The first regular morning chapel service was held in the new chapel-auditorium on May 16, 1960. At that time, the entire student body, both undergraduate and graduate, as well as the entire faculty and staff, could be comfortably accommodated in the auditorium, with room to spare for friends and visitors from the community. A month later, at Commencement, the building was named in honor of Wheaton's then-president, Dr. V. Raymond Edman.

==Organ==
In 2001, a four-manual, 50-stop, 70-rank Casavant Tracker Pipe Organ was installed. The instrument is the largest of its type in the area.

==Usage==
During the fall and spring semesters, the auditorium is the location of regular undergraduate chapel, every Monday, Wednesday, and Friday morning at 10:35. The auditorium is also used for major Conservatory concerts and the Wheaton College Artist Series, a series of professional performing artists. Commencement exercises, major lectures, and many other special large events are held in the auditorium as well.

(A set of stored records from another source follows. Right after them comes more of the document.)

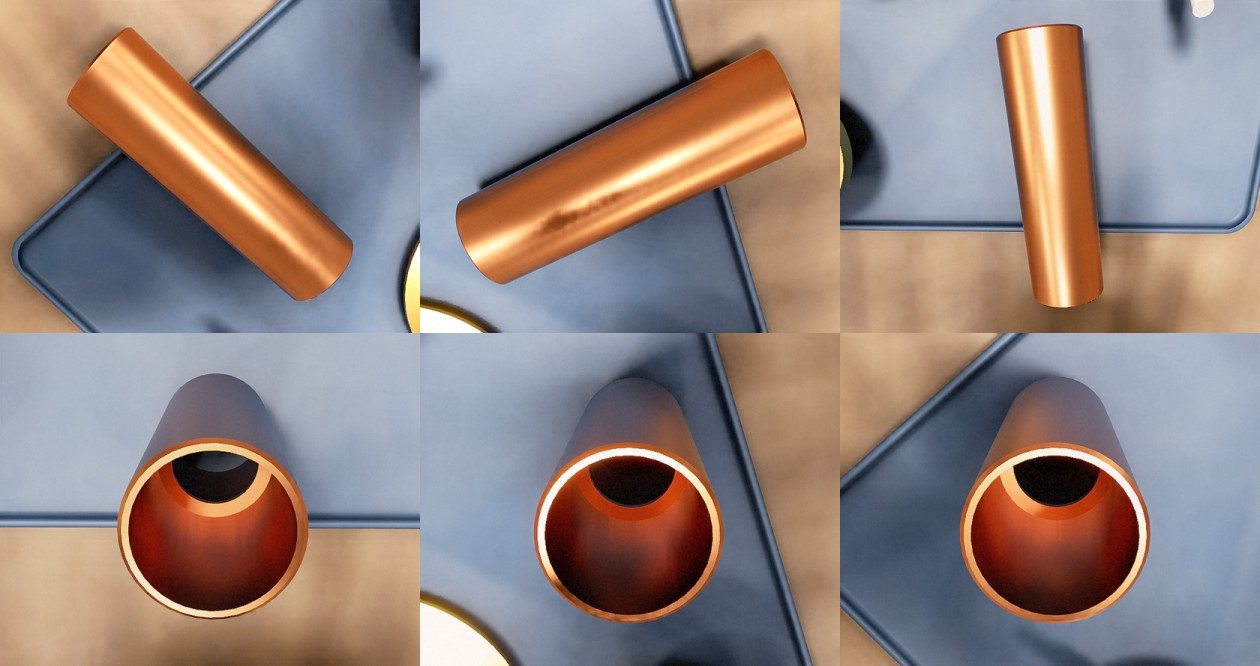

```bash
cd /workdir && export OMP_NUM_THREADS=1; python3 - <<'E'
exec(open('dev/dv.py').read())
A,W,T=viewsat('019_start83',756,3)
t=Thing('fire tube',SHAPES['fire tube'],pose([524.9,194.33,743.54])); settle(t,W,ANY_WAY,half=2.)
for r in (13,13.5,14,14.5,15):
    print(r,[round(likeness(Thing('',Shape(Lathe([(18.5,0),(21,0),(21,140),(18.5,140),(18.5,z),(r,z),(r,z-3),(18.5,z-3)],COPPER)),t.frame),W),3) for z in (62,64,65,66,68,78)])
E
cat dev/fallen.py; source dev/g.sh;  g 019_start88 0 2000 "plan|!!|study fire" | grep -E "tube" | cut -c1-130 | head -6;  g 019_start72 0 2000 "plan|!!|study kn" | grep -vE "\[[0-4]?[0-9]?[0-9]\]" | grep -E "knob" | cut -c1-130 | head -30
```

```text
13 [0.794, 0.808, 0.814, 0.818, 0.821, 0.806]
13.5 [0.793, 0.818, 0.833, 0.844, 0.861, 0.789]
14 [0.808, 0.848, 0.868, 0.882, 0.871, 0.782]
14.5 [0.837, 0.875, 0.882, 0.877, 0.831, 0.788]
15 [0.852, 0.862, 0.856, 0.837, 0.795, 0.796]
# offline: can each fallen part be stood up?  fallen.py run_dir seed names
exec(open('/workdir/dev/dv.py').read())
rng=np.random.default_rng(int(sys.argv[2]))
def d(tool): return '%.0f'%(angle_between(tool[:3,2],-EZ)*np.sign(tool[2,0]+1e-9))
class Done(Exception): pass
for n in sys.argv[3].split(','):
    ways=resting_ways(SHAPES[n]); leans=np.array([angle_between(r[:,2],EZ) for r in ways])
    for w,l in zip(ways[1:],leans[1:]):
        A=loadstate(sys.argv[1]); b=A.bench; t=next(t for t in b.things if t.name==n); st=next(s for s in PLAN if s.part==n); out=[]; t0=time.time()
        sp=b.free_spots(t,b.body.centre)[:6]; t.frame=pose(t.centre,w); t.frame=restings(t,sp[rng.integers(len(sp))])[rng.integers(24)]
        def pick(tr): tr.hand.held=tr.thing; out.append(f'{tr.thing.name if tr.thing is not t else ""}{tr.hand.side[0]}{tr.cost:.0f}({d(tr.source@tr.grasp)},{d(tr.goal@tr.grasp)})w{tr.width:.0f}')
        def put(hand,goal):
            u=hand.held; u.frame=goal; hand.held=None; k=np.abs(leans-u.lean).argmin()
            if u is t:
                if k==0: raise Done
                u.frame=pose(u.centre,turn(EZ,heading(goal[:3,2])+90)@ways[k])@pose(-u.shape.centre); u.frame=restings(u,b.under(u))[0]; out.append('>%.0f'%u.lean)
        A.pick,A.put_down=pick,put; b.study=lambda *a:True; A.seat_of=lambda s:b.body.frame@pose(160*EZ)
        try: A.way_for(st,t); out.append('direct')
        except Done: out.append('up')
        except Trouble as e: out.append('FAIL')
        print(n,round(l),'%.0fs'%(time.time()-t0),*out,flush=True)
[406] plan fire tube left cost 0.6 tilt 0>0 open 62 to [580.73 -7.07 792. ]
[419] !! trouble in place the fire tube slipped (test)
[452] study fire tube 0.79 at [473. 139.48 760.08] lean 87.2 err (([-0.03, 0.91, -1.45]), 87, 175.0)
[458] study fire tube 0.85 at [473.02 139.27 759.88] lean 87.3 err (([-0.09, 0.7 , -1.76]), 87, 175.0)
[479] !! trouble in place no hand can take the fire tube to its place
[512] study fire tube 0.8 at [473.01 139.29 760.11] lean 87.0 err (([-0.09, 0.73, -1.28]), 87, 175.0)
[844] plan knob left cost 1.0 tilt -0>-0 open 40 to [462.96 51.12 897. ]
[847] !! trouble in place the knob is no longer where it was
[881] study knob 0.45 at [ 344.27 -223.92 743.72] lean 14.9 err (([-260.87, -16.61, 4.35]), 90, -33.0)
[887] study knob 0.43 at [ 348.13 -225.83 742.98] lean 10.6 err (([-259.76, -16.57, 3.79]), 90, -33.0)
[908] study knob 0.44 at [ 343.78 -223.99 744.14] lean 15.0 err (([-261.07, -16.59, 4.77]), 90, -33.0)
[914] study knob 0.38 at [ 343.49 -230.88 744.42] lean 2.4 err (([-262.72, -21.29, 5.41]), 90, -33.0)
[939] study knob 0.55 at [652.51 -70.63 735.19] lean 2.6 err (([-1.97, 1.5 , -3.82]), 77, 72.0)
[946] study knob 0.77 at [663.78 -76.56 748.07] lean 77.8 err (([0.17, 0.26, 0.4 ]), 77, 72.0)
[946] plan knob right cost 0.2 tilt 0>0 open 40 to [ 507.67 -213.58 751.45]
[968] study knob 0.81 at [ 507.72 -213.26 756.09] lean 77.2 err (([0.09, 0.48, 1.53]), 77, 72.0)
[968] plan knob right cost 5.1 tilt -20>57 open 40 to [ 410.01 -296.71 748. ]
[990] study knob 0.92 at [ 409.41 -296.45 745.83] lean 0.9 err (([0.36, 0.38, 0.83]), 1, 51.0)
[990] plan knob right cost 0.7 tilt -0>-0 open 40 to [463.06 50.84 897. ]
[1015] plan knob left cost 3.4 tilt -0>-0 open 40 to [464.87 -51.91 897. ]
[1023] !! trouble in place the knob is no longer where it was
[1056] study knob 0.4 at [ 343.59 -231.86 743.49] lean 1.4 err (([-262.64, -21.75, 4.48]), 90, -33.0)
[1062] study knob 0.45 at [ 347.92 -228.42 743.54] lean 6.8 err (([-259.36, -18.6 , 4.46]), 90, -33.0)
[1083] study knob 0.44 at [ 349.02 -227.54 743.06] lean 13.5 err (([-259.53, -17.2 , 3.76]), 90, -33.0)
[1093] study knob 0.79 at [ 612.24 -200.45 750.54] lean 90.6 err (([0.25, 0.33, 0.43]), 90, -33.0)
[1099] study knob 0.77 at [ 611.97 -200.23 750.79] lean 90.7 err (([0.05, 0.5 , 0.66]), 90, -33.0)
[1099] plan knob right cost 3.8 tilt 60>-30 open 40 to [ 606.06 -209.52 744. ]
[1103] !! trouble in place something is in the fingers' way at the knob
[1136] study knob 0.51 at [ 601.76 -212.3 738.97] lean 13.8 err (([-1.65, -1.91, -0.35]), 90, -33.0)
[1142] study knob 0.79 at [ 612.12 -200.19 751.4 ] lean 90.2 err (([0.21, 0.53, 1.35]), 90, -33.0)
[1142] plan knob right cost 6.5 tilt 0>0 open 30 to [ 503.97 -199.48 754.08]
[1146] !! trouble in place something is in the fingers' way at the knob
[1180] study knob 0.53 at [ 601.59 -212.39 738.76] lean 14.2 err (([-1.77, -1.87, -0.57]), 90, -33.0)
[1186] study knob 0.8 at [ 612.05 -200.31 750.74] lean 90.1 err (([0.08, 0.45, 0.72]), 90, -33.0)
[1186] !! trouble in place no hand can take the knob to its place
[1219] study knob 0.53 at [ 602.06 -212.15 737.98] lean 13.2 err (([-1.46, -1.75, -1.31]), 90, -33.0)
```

Uses outside of Wheaton College programming include an annual concert series presented by the Chicago Symphony Orchestra.

==2009 renovation==
As part of the 2005-2010 Promise of Wheaton Campaign, an addition was constructed at the back of Edman Chapel to provide instructional space for the Wheaton College Conservatory of Music, which had outgrown its quarters in nearby McAlister Hall and Pierce Chapel. This addition includes a large rehearsal hall for the band and orchestra, named for alumni John Nelson and his wife, Anita. The addition also included instructional space for harp, percussion, and string bass.